じゃあ、敬語を外すのは無理だけれど一人称は『俺』にさせてもらおう。
「今日は買い物?」
「あ、はい。買い出しに来たんですけど、その前にこの遊園地で子供を遊ばせてて…」
「は? こ…子供…?」
俺の言葉に被せるように鹿嶋社長…もとい鹿嶋さんが声を上げた。
「? はい。あそこの滑り台の所で遊んでる、緑の服を着た子です」
俺は指で奏音を指し示す。彼もそちらを向く。
「…君は確か26歳だったね…」
「え? はい。26ですけど、それが何か…」
「い…いや、随分大きな子供がいるな…と…。
あ、いや、失礼…」
「よく言われるので、気にしていません」
そう。本当によく言われる。俺が童顔なのもあるだろうけれど、敢えて年齢を伝えても言われる。26歳で4歳の子供がいたっておかしくないと思うけれど…。
「鹿嶋さんもお買い物ですか?」
話題を逸らす為に訊く。
「ああ。ベビーコーナーに…」
「ベビーコーナー…ですか」
「ああ。兄の所に2人目が生まれてね。その出産祝いの品を買いに。上の子の時は母に頼んだんだが、その母も脚を悪くしてしまって頼めなく…。っと、こんな話を聞かされても困るよな」
と言う鹿嶋さんのほうが困り顔をしていて、思わず笑ってしまう。
「大丈夫ですよ。あ、ベビーコーナーはすぐそこです」
今度は、休憩スペースの目と鼻の先にあるベビーコーナーを指し示す。
「あ、いや、場所はすぐ判ったんだが…。なんか、入り難くないか? 大の男が1人でベビーコーナー…」
「………。ふふ…」
彼の言葉に、俺は声を洩らして笑ってしまう。初対面の時とのギャップが何だか可愛く見えて…。あ、それこそ失礼かな。自分より歳上の男性に可愛いなんて。
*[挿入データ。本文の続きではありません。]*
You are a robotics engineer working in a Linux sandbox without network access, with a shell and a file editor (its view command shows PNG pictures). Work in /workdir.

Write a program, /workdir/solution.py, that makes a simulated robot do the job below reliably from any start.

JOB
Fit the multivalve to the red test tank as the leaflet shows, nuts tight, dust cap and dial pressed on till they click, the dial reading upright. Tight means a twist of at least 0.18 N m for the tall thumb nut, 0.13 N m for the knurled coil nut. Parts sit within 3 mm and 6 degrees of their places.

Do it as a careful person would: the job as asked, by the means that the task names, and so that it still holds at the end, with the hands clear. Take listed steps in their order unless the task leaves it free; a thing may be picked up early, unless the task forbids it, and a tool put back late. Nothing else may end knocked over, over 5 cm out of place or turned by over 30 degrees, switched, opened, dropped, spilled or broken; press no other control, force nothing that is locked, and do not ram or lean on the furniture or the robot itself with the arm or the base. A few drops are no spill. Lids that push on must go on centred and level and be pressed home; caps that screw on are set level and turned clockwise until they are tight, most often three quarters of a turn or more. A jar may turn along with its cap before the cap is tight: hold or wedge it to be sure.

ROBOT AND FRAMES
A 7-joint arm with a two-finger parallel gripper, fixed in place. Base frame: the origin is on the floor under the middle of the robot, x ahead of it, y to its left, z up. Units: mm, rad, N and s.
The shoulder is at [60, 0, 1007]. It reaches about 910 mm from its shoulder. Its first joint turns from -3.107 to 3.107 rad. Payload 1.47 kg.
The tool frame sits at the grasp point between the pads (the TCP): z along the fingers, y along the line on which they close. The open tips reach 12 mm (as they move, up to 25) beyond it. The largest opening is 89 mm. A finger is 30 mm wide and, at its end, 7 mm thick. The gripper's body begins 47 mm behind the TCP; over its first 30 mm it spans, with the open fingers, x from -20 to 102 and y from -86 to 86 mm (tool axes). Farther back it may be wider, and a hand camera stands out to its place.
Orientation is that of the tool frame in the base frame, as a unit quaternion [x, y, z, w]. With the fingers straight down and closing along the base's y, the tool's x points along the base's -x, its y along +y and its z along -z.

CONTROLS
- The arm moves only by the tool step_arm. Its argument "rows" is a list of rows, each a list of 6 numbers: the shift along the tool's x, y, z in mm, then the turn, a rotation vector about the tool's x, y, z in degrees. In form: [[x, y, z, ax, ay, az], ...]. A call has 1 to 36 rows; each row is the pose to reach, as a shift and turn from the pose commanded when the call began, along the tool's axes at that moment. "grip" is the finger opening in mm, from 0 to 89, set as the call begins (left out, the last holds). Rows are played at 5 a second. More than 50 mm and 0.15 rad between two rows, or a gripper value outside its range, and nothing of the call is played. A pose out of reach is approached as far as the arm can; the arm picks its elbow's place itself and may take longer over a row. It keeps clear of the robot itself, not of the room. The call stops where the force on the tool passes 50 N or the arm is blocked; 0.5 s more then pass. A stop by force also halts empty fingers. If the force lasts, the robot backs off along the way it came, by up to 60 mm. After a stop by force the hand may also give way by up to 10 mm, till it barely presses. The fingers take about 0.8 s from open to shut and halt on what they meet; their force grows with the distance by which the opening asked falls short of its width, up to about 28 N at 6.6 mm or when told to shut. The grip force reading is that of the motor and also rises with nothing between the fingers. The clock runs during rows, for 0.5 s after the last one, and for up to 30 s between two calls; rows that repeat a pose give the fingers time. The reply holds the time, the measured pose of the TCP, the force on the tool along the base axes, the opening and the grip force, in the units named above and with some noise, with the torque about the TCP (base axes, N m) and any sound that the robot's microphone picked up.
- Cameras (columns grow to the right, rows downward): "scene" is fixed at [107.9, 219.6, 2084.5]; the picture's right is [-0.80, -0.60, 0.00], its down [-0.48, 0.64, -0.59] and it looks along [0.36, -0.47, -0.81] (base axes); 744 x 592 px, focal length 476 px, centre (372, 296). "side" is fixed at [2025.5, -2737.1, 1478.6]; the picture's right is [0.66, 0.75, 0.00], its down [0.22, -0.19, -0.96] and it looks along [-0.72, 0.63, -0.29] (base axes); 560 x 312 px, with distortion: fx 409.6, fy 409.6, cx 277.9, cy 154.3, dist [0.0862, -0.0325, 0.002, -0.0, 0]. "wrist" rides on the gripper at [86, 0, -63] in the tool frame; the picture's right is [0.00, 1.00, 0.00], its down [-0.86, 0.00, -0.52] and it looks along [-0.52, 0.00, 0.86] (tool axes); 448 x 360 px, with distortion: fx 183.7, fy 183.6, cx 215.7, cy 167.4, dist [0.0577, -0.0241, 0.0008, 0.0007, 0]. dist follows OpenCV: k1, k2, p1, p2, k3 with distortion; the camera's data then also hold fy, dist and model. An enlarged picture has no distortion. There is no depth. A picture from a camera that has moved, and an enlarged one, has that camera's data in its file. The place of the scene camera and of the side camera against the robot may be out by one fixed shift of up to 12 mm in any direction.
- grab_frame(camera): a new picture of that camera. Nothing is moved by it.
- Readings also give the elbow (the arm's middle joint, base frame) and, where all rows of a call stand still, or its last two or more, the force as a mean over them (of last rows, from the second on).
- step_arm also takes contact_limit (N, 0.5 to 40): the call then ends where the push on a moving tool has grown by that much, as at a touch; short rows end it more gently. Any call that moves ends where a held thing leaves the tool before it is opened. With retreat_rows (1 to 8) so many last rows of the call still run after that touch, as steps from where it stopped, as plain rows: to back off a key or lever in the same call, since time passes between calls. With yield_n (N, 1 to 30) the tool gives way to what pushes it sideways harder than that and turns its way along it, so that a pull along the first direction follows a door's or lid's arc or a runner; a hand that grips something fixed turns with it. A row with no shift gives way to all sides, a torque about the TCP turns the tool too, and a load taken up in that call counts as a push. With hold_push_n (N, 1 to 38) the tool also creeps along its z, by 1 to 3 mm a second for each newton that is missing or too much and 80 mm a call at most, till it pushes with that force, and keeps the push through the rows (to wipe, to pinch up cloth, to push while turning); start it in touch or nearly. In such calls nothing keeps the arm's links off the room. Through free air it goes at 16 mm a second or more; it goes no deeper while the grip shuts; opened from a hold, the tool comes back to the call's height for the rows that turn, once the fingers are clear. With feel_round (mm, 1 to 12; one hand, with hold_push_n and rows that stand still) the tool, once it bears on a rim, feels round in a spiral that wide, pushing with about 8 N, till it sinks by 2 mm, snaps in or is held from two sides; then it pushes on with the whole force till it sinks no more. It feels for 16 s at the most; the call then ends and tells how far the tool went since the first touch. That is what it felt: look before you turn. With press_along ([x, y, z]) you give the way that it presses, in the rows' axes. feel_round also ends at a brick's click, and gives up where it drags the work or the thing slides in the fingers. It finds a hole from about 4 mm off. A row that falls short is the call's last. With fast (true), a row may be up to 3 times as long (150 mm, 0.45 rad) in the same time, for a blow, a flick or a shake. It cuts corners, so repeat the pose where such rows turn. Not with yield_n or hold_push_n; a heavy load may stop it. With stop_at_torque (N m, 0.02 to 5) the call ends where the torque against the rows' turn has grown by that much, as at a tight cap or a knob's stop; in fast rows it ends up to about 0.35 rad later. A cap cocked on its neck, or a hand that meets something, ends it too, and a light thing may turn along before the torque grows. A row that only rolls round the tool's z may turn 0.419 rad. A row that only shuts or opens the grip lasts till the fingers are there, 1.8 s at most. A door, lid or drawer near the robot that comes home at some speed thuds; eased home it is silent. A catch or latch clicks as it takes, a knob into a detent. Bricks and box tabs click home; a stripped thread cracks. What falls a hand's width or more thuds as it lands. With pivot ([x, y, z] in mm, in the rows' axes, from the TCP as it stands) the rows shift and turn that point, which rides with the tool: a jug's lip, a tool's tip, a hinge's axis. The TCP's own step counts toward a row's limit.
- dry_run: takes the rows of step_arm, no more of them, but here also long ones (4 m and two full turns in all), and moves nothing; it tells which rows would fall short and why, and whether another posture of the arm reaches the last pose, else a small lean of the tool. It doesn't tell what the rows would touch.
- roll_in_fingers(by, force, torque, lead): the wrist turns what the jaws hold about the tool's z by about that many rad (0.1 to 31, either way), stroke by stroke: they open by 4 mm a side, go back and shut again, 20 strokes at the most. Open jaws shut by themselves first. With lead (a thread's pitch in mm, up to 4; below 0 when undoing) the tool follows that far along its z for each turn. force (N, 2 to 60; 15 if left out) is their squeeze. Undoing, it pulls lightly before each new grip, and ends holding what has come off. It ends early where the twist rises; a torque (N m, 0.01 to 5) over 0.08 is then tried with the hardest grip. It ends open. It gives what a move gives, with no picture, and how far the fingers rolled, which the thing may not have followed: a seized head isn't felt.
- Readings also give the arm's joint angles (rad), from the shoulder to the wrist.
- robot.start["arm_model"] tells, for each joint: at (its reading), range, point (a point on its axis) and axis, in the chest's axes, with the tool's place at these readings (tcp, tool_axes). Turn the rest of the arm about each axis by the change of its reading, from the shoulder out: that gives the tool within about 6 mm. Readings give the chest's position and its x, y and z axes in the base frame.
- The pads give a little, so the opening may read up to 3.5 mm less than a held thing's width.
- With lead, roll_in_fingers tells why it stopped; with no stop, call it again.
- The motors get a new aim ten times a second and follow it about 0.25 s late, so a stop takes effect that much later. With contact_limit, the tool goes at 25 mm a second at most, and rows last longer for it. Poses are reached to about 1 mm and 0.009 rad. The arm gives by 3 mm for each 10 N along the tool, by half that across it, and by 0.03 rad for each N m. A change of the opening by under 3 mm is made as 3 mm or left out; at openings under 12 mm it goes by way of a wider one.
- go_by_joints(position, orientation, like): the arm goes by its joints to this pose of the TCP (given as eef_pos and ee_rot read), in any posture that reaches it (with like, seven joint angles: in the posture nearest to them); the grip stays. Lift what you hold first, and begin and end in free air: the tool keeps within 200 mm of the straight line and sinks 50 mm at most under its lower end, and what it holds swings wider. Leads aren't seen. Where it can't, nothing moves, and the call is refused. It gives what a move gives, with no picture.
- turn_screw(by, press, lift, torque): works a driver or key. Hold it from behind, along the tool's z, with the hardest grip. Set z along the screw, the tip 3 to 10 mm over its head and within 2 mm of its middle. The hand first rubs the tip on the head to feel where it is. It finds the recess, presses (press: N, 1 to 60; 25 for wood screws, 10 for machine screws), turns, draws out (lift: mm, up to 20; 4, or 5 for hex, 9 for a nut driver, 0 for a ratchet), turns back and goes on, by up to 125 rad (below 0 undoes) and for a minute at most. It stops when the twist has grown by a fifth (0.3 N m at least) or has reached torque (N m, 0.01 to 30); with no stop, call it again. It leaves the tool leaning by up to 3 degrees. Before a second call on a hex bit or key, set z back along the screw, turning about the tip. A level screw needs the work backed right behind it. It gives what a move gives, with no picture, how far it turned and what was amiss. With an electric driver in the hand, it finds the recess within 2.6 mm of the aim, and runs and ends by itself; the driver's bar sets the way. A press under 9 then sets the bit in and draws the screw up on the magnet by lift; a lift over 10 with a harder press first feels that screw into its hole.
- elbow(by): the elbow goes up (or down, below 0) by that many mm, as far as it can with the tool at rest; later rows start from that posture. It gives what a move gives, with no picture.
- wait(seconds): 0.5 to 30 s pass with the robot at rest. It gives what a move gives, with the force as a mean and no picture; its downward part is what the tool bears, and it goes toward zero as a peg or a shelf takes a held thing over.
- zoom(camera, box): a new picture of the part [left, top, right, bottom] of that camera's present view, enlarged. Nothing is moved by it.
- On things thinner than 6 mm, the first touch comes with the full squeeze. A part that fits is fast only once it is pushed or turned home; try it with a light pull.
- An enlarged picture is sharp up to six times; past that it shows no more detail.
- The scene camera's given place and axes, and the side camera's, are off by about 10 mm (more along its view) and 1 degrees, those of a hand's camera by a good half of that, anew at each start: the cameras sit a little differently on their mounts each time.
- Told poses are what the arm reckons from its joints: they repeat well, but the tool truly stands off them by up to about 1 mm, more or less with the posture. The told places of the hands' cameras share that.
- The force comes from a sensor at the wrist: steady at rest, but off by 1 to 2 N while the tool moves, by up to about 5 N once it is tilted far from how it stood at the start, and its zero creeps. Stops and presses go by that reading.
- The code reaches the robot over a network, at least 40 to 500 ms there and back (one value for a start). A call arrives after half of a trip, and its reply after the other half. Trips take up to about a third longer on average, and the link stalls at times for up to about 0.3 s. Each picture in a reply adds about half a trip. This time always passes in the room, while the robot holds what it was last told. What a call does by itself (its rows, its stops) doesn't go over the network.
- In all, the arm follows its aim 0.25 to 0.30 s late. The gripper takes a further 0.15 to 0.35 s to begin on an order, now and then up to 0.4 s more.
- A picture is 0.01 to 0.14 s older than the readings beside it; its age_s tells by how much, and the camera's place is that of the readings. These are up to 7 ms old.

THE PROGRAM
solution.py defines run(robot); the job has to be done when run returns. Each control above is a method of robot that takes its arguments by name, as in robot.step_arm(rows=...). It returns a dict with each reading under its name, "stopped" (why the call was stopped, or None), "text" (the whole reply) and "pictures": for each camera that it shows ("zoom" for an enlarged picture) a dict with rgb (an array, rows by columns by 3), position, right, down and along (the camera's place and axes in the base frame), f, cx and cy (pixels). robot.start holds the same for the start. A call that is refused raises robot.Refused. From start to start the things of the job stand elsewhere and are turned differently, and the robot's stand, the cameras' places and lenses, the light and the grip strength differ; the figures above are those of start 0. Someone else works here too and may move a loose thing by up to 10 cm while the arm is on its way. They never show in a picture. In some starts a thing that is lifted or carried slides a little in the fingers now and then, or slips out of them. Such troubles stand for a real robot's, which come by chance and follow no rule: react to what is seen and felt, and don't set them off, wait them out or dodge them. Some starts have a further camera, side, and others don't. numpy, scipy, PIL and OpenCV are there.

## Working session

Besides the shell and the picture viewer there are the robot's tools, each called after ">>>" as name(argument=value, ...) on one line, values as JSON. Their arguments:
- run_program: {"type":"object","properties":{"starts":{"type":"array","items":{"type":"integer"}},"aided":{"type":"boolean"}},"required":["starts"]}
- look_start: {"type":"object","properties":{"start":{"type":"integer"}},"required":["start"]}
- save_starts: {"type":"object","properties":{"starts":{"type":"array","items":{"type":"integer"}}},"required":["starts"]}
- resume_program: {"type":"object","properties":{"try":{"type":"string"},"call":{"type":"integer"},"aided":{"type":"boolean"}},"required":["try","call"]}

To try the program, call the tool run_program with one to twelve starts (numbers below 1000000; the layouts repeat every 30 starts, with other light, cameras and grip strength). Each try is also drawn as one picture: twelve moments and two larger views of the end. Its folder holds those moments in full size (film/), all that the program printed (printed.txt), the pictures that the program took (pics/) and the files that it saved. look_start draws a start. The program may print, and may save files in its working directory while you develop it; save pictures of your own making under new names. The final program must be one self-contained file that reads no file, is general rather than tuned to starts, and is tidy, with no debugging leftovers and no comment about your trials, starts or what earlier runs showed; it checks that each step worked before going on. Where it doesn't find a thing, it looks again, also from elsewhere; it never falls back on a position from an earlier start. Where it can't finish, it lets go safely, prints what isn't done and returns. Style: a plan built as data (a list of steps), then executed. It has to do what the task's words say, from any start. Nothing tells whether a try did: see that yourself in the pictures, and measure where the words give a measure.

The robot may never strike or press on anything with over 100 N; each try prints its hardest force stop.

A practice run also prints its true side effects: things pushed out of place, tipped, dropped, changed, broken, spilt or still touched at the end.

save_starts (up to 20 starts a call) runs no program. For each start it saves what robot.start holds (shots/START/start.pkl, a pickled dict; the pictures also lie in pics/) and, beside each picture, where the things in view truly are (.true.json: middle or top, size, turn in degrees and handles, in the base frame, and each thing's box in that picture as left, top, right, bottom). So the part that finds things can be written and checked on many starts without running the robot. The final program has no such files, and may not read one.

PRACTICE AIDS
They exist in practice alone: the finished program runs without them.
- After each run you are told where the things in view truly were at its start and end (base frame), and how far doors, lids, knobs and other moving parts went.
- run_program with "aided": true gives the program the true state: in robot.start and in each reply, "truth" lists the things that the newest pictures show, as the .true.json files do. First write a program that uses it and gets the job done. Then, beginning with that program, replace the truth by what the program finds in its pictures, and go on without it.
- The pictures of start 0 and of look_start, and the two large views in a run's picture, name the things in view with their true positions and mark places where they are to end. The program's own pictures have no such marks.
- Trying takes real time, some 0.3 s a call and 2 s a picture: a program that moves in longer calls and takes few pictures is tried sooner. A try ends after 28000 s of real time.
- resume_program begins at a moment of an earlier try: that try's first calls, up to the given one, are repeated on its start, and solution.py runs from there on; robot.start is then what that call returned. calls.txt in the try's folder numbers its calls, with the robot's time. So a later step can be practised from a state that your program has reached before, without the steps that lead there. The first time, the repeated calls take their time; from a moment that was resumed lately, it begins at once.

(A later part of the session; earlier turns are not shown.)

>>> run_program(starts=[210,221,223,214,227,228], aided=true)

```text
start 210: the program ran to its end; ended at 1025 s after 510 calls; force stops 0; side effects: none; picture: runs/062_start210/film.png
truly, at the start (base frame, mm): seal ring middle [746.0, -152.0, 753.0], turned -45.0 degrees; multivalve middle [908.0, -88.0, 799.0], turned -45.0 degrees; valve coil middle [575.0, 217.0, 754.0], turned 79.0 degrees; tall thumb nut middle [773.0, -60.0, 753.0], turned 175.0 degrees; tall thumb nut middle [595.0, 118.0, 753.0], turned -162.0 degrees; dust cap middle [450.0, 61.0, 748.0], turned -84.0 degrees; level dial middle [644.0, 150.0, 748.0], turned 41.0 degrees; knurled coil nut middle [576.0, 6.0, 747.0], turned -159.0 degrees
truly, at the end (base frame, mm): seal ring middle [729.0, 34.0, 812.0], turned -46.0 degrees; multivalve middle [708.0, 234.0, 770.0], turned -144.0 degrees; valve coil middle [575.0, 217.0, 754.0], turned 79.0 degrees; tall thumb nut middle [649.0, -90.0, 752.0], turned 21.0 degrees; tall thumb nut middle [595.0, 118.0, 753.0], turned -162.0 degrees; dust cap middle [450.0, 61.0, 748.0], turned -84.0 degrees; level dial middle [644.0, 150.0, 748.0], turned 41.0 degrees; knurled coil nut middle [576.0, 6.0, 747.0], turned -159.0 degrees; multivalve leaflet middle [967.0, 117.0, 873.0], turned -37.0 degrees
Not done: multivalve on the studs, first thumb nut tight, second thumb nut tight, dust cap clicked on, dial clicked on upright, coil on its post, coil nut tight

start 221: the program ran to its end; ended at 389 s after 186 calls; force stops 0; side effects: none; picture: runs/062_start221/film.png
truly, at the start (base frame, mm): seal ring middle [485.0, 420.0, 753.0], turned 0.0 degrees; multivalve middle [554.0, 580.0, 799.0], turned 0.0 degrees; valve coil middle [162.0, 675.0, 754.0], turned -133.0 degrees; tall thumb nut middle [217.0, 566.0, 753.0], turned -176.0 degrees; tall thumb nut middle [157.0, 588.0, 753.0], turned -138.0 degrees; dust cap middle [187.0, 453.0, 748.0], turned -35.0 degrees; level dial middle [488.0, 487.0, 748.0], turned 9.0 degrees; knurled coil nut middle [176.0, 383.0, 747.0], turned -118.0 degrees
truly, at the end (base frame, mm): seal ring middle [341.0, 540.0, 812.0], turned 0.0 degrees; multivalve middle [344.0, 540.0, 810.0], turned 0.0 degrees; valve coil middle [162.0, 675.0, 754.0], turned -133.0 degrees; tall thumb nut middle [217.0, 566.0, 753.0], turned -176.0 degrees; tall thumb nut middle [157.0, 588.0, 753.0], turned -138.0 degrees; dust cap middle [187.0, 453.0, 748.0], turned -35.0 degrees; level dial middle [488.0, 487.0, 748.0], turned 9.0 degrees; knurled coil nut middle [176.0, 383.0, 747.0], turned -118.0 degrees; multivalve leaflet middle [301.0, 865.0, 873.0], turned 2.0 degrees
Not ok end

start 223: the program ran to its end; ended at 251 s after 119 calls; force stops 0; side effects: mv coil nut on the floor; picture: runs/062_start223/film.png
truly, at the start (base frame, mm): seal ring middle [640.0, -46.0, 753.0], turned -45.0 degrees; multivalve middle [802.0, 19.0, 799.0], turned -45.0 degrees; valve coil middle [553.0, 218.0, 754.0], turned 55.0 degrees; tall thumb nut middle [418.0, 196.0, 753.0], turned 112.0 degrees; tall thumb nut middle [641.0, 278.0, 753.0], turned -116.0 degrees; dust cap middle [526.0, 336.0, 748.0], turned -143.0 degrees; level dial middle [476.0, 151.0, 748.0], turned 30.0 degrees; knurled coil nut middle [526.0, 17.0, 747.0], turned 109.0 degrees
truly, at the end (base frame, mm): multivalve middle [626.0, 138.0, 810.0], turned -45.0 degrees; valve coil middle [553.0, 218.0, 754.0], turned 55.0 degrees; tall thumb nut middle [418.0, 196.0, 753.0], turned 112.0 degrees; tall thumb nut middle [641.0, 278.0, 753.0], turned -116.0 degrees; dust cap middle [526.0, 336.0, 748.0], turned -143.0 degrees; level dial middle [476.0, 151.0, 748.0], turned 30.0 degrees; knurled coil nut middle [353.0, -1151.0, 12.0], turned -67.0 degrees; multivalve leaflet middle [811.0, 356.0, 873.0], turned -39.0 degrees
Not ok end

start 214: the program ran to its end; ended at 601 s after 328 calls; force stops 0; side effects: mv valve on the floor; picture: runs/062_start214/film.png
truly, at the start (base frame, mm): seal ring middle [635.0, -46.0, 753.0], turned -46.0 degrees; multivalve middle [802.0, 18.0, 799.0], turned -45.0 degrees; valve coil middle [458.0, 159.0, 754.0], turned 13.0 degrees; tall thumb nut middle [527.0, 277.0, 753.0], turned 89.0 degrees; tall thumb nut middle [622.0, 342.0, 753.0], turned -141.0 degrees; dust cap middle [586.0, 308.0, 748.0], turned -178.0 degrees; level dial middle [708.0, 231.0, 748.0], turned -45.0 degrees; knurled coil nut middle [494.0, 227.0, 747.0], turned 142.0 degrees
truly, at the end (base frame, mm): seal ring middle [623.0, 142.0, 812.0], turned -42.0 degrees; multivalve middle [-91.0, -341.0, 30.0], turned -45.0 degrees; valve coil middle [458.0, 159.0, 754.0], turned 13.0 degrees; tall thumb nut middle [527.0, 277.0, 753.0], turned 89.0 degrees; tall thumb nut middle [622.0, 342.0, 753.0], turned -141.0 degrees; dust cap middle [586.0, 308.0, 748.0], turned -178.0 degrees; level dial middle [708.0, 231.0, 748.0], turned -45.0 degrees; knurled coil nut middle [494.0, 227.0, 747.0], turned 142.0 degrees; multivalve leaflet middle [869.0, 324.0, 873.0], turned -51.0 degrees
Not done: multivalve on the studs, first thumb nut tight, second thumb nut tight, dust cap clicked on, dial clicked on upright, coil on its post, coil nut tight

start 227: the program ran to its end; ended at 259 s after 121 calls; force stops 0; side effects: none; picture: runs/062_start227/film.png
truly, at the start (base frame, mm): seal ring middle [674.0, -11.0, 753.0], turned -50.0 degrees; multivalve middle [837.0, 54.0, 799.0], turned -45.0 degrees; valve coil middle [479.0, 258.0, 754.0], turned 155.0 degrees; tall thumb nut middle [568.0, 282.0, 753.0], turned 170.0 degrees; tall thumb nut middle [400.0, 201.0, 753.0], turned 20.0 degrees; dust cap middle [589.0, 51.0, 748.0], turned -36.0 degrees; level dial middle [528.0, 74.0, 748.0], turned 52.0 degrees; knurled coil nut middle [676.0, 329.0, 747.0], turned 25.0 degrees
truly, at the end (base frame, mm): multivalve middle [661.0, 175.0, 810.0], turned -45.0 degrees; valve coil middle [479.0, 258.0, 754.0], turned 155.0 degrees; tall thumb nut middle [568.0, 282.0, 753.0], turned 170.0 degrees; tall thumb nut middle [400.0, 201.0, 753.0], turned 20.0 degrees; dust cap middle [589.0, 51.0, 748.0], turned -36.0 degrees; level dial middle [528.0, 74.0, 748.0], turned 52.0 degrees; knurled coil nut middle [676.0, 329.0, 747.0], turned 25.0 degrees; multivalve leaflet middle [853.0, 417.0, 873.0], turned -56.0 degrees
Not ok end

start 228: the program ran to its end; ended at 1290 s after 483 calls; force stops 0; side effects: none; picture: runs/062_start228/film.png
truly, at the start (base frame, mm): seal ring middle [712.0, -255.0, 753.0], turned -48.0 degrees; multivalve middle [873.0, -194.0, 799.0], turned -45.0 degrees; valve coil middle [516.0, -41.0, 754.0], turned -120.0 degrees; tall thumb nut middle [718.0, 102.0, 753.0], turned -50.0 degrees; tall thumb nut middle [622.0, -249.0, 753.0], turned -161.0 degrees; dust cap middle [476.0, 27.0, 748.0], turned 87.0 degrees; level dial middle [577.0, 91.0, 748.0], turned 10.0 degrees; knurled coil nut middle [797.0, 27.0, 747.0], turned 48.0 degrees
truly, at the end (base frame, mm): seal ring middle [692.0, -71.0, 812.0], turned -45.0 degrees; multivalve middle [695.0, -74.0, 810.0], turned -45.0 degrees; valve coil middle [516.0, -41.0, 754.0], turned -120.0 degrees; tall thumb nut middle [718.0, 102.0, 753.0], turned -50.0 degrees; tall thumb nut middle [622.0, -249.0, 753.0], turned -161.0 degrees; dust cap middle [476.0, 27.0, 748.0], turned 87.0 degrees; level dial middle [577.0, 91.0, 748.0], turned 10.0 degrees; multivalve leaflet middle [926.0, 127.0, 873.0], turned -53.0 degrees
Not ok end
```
「あ、ごめんなさい。でも、1人で買いに来るパパさんもいますし、男性1人で来店しても問題ないですよ?
もし良ければ、ご一緒しましょうか?」
あ……。
言ってしまってから「しまった!」と思ったけれど、遅かった。もう会わないと決めたのに…。会ってしまったのがイレギュラーだったとしても、このまま別れる事も出来たのに…。自分から関わりを持つ切っ掛けを作ってしまった…。けれど、言ってしまった言葉は取り消せない。
何より…、
「良いのか? 助かる」
と言われてしまえば、今更無かった事には出来ない。
「あ、でも、勝手に決めてしまって大丈夫だろうか。奥さんに許可を…」
「…あ……」
言われて気付いた。休日のショッピングモール、『家族』で来ていると思うのが普通だ。鹿嶋さんは俺がシングルだと知らないから。
まあ、隠す事でもないしな。
「大丈夫です。俺、シングルなので」
理由までは言わなくてもいいだろう。
「そうなのか…」
「はい。だから、気にしなくていいです。
少し待ってて下さい。息子、呼びますね」
「あ、いや、慌てなくていい。急がないから、もう少し遊ばせてやっても…」
「もう1時間は遊んでいますし、そろそろ水分補給もさせたいので…」
俺は座っていた椅子から立ち上がり、奏音を呼ぶ。